Fascinating Helafricanus Sunny Jumping Spider

Scientific classification
- Kingdom: Animalia
- Phylum: Arthropoda
- Subphylum: Chelicerata
- Class: Arachnida
- Order: Araneae
- Infraorder: Araneomorphae
- Family: Salticidae
- Subfamily: Salticinae
- Genus: Helafricanus
- Species: H. fascinatus
- Binomial name: Helafricanus fascinatus (Wesołowska, 1986)
- Synonyms: Heliophanus fascinatus Wesołowska, 1986 ;

= Helafricanus fascinatus =

- Authority: (Wesołowska, 1986)

Species of spider

Helafricanus fascinatus is a species of spider in the family Salticidae. It is endemic to Africa and is commonly known as the fascinating Helafricanus sunny jumping spider.

==Distribution==
Helafricanus fascinatus is found in Botswana, Democratic Republic of the Congo, Ghana, Rwanda, South Africa, Sudan, and Yemen, and possibly introduced to Switzerland.

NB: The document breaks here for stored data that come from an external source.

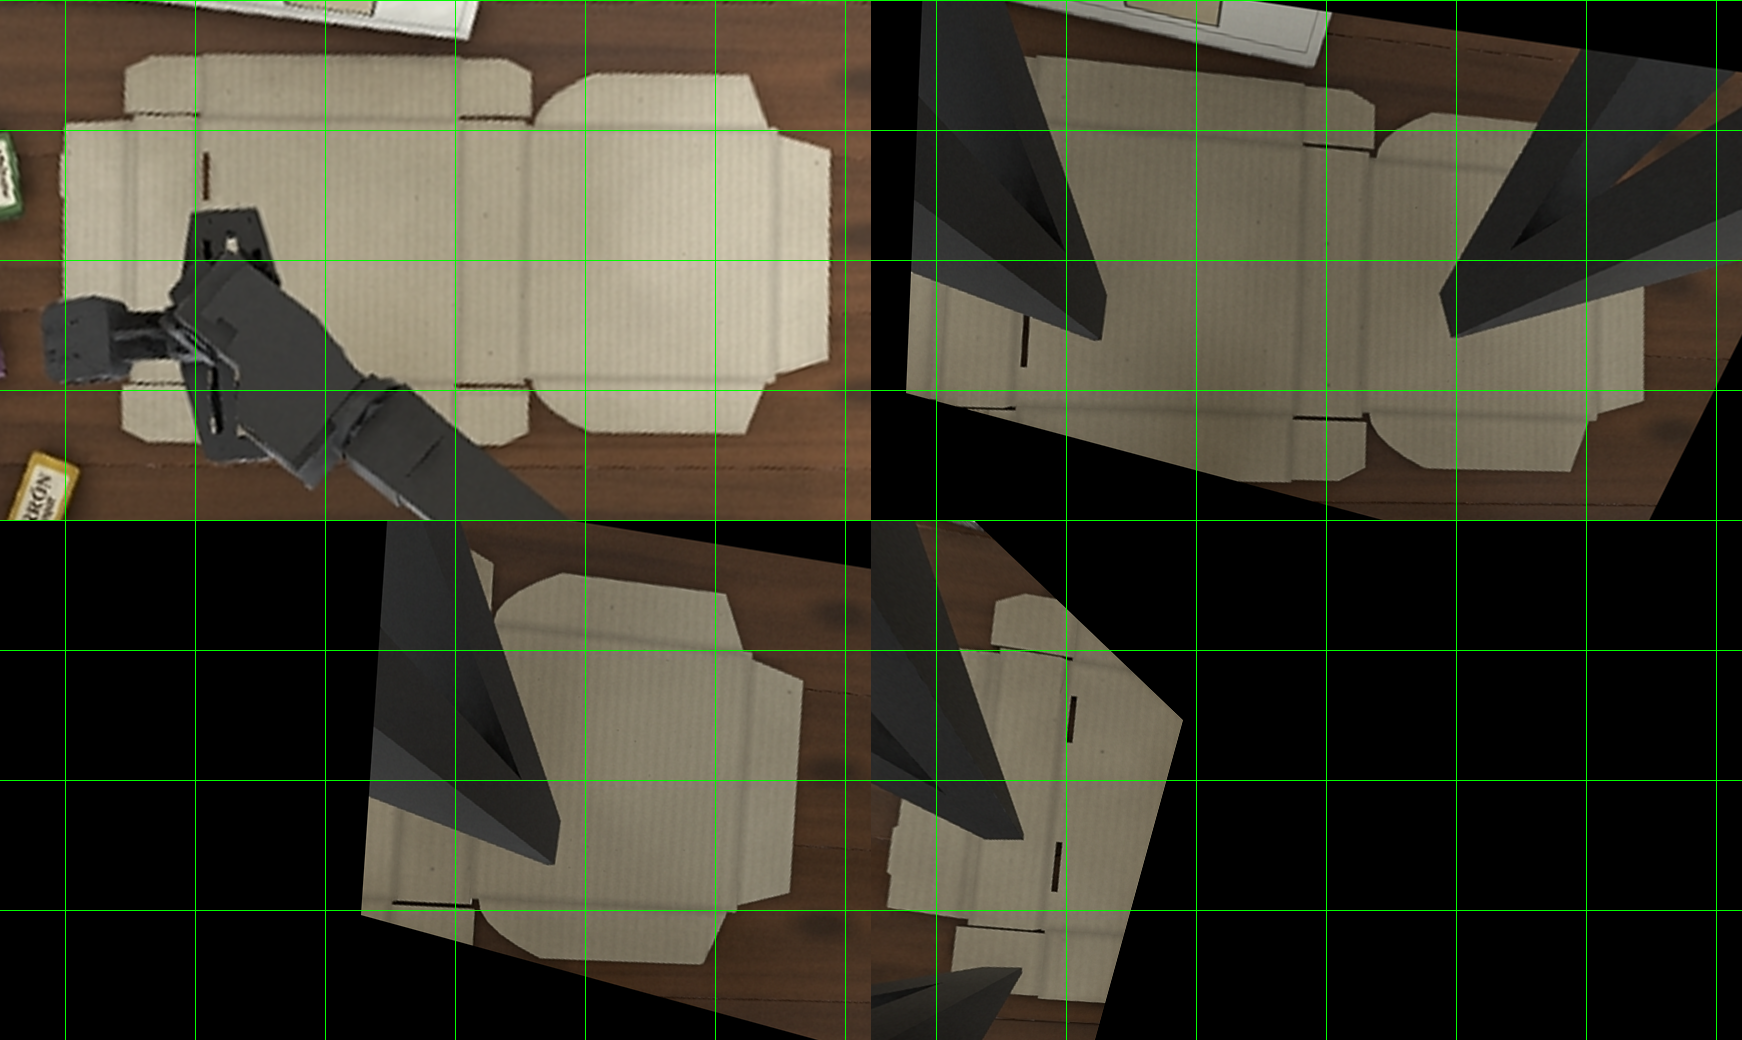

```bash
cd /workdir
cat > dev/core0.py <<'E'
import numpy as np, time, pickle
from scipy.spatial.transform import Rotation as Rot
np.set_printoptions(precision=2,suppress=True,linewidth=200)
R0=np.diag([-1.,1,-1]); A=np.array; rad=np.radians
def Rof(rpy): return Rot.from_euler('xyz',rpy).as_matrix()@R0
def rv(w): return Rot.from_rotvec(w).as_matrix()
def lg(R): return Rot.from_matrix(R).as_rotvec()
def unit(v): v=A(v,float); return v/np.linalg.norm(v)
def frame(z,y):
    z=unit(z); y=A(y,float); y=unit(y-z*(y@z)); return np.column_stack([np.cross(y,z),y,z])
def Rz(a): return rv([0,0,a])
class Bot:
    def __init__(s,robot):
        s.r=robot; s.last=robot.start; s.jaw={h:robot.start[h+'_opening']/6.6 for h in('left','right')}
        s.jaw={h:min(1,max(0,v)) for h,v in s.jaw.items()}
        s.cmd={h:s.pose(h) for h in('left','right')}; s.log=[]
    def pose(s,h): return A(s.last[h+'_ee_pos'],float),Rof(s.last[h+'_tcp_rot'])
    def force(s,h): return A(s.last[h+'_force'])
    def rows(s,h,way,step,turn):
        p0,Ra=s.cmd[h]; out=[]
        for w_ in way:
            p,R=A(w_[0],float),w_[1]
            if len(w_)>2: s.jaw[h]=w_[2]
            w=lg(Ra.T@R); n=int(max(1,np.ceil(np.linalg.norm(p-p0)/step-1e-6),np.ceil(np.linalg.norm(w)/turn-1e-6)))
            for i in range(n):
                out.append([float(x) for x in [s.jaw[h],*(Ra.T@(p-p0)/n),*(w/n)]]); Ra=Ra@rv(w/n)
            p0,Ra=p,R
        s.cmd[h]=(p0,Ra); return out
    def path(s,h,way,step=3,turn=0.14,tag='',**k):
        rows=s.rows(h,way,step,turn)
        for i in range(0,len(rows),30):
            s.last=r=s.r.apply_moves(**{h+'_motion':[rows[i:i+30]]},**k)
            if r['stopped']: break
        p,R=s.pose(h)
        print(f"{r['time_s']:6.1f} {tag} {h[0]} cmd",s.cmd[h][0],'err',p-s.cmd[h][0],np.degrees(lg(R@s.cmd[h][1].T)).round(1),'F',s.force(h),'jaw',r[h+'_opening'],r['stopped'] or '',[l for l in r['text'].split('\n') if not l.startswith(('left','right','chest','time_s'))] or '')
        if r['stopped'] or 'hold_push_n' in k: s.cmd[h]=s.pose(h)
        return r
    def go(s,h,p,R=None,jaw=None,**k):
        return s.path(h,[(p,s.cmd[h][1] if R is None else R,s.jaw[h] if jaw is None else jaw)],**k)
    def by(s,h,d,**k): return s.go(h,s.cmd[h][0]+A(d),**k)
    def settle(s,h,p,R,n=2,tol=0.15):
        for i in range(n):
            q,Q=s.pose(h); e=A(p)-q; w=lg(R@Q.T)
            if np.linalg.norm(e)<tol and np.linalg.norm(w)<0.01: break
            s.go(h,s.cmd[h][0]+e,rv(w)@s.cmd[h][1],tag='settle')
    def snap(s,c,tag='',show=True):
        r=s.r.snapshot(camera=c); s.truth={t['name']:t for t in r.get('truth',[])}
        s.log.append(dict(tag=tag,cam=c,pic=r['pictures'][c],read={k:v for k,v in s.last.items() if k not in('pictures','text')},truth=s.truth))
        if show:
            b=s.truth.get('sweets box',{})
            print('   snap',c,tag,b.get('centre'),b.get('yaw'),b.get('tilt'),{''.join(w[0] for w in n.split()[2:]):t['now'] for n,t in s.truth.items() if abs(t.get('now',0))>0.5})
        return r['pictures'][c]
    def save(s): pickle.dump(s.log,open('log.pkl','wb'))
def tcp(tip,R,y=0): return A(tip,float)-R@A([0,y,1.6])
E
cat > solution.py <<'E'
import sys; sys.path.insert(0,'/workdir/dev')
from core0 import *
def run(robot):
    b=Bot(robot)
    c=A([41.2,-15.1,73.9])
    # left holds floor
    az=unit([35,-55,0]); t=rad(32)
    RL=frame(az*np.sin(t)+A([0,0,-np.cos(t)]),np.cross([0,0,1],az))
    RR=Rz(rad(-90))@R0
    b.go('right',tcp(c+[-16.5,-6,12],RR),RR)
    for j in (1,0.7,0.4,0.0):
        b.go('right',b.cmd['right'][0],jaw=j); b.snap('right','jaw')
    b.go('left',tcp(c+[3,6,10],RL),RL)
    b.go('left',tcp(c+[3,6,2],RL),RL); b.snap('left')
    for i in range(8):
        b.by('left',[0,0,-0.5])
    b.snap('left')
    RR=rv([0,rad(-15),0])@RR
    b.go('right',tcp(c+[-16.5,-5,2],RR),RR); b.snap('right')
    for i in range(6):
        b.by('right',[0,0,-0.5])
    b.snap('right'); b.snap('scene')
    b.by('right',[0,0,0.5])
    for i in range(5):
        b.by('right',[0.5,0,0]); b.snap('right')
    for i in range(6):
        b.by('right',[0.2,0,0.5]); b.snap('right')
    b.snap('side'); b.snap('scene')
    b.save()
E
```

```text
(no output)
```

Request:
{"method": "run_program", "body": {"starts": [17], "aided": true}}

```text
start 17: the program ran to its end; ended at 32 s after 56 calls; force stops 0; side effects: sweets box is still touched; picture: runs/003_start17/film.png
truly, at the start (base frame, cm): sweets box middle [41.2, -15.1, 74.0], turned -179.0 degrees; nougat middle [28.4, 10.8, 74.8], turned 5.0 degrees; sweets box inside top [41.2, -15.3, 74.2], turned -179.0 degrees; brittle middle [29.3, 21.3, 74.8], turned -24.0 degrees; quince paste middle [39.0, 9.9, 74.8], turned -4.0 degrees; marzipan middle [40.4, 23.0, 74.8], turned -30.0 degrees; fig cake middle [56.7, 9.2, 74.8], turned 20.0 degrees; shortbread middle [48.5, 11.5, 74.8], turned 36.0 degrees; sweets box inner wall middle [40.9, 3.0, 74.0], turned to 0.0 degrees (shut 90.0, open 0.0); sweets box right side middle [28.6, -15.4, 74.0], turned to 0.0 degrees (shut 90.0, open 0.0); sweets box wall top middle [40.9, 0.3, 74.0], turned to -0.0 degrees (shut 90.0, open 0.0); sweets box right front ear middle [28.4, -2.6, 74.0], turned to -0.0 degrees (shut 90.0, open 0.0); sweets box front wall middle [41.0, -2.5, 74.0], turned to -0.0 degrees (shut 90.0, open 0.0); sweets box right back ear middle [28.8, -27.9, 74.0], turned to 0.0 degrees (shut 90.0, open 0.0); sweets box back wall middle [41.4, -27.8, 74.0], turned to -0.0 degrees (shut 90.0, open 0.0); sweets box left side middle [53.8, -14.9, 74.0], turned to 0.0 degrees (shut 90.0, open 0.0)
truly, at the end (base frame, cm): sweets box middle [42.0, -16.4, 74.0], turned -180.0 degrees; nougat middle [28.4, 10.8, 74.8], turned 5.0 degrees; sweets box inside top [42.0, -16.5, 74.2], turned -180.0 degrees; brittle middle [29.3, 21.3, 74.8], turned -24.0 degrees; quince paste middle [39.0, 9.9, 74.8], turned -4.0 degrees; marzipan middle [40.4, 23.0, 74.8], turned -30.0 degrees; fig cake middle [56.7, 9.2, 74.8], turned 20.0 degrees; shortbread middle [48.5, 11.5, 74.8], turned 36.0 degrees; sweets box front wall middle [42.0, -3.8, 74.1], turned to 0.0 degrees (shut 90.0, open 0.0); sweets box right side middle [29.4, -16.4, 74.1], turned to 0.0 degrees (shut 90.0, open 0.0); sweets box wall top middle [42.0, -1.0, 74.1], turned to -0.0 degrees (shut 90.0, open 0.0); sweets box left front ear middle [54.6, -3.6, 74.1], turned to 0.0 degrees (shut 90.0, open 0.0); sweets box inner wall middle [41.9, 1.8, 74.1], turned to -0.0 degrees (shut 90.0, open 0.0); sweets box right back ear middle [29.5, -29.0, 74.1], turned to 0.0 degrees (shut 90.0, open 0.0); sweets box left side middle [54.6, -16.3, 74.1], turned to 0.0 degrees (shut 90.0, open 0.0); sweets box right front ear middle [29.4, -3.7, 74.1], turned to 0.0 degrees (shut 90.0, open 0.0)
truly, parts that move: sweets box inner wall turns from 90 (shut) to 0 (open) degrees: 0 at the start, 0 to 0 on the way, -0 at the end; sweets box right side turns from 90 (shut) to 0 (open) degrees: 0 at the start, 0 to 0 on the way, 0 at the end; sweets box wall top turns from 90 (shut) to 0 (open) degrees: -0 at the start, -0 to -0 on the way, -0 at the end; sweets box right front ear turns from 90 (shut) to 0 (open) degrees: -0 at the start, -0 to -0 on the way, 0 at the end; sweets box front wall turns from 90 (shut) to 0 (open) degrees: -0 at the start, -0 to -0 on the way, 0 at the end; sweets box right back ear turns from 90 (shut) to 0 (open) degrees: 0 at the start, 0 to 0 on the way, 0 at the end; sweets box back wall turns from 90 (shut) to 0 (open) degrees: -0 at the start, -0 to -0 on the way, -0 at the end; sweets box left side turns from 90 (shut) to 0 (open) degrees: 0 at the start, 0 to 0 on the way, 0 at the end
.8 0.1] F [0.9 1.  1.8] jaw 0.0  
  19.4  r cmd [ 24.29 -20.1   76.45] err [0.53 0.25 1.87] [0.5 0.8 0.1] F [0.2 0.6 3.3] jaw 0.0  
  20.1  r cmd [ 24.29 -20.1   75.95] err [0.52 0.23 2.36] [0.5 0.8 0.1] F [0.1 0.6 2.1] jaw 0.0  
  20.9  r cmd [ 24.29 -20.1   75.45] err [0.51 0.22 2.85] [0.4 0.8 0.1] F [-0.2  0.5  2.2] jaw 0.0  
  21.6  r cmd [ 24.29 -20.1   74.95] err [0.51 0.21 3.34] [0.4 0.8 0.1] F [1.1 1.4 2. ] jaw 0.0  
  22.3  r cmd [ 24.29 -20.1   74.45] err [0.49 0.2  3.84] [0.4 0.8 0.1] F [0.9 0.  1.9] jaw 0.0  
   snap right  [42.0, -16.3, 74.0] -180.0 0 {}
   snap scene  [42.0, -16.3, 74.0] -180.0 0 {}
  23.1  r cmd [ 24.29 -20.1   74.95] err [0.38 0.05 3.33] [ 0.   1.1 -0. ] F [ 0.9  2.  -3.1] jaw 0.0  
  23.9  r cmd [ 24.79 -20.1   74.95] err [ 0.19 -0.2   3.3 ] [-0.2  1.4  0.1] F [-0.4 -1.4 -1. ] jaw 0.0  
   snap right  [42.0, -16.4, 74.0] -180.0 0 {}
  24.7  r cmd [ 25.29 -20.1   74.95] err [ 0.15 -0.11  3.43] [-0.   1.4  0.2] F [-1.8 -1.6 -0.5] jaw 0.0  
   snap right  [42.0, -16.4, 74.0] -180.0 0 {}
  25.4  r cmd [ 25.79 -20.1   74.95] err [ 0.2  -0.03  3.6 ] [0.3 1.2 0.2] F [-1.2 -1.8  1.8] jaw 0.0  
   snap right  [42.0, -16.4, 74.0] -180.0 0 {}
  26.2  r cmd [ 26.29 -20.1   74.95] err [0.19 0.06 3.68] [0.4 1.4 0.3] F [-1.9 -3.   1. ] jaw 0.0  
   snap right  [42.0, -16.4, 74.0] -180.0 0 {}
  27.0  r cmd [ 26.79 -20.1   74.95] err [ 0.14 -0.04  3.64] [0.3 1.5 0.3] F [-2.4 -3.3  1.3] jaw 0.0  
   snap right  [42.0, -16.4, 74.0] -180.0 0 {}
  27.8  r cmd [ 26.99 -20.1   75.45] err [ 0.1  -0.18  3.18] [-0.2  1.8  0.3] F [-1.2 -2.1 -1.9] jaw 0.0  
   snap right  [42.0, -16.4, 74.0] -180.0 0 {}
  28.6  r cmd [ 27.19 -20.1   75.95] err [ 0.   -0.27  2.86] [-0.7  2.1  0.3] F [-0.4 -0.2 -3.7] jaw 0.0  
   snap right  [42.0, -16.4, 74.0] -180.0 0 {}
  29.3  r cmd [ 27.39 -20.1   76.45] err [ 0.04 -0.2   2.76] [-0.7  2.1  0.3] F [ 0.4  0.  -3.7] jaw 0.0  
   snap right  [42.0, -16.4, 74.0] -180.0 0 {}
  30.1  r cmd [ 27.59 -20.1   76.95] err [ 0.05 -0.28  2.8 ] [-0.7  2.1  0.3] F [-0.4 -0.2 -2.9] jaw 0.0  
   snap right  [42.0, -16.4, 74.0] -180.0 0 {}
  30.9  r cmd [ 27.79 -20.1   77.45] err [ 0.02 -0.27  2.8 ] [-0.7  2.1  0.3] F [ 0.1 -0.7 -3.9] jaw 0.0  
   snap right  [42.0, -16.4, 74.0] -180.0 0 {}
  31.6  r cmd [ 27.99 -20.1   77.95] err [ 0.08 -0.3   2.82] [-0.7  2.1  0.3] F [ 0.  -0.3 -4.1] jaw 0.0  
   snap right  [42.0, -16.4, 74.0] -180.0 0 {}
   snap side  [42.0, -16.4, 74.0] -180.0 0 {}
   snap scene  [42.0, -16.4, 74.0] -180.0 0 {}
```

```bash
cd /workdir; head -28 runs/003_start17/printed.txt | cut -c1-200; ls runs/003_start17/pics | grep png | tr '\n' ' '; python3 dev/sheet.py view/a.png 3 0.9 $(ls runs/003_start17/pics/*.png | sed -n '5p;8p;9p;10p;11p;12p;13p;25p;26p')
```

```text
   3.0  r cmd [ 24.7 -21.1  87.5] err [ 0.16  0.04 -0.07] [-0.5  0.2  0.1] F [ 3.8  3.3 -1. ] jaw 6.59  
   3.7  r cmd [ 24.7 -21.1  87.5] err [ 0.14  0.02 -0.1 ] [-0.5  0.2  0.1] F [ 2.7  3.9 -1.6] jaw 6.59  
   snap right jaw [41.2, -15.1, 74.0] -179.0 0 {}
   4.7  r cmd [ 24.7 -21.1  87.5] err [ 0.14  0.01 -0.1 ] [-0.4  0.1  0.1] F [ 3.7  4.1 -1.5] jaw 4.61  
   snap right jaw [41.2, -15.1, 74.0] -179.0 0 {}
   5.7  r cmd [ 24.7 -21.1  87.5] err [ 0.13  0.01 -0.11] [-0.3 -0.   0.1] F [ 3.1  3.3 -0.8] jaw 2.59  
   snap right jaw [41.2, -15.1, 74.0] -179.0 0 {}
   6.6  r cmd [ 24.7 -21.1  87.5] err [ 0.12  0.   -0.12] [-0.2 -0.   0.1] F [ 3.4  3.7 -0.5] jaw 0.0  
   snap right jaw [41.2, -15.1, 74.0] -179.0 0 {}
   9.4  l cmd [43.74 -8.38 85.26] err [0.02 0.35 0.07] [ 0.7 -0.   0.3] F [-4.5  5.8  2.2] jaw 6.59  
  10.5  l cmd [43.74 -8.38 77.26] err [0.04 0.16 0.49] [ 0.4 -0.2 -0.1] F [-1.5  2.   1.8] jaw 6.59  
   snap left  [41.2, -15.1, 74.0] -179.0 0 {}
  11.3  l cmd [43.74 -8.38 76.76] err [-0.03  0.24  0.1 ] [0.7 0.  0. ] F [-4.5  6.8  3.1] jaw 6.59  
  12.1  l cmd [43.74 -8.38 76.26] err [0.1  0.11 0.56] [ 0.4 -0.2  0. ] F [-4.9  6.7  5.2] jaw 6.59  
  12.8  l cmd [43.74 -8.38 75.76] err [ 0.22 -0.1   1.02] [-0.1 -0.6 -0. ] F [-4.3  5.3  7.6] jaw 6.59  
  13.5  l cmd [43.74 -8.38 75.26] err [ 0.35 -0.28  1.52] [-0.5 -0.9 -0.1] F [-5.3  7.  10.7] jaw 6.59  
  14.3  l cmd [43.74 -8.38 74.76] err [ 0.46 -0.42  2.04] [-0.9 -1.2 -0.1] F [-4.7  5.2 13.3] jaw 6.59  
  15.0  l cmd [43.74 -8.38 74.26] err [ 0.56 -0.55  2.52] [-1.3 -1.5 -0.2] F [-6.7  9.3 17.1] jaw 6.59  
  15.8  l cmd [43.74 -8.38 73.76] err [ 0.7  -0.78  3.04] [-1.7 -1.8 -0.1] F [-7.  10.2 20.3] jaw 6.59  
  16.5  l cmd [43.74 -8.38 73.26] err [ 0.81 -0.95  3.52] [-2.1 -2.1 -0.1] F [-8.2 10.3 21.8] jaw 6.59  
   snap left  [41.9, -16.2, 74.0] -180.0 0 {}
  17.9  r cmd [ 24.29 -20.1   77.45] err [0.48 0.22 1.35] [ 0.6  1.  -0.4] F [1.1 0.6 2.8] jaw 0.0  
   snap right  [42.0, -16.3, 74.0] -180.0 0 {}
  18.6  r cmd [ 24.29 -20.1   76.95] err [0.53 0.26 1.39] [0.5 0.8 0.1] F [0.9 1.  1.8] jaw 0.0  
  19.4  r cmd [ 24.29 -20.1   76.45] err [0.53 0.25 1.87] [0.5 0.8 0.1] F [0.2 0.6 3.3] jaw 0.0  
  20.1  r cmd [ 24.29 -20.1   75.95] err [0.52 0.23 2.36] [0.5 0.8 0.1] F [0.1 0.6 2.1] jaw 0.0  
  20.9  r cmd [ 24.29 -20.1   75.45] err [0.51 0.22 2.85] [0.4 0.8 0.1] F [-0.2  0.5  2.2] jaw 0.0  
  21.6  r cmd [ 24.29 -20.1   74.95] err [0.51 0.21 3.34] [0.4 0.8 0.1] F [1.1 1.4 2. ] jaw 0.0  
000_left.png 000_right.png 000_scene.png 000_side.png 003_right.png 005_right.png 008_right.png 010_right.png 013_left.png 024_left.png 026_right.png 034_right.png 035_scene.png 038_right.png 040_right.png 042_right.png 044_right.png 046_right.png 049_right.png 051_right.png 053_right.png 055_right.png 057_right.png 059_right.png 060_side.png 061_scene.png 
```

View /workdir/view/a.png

In South Africa, it is known from four provinces. Notable locations include Baviaanskloof, Bloemfontein at the Free State National Botanical Gardens, Kliprivierberg Nature Reserve, Roodeplaat Research Station, Mkuzi Swamp, Ndumo Game Reserve, Oribi Gorge Nature Reserve, and Shakaskraal.

==Habitat and ecology==
Helafricanus fascinatus is a free-living plant-dwelling spider sampled from grasses and low herbs in the Grassland and Savanna biomes at altitudes ranging from 47 to 1,730 m. The species makes silk retreats in leaf litter and low foliage. In Ndumo Game Reserve, it was sampled from the bark of the fever tree. The species has also been sampled from potato fields.

==Conservation==
Helafricanus fascinatus is listed as Least Concern by the South African National Biodiversity Institute due to its wide geographical range. It is protected in Baviaanskloof, Free State National Botanical Gardens, and Ndumo Game Reserve.

==Taxonomy==
Helafricanus fascinatus was originally described in the genus Heliophanus by Wesołowska in 1986 from the Democratic Republic of the Congo. The species was redescribed by Wesołowska and Haddad in 2009 and transferred to Helafricanus by Wesołowska in 2024.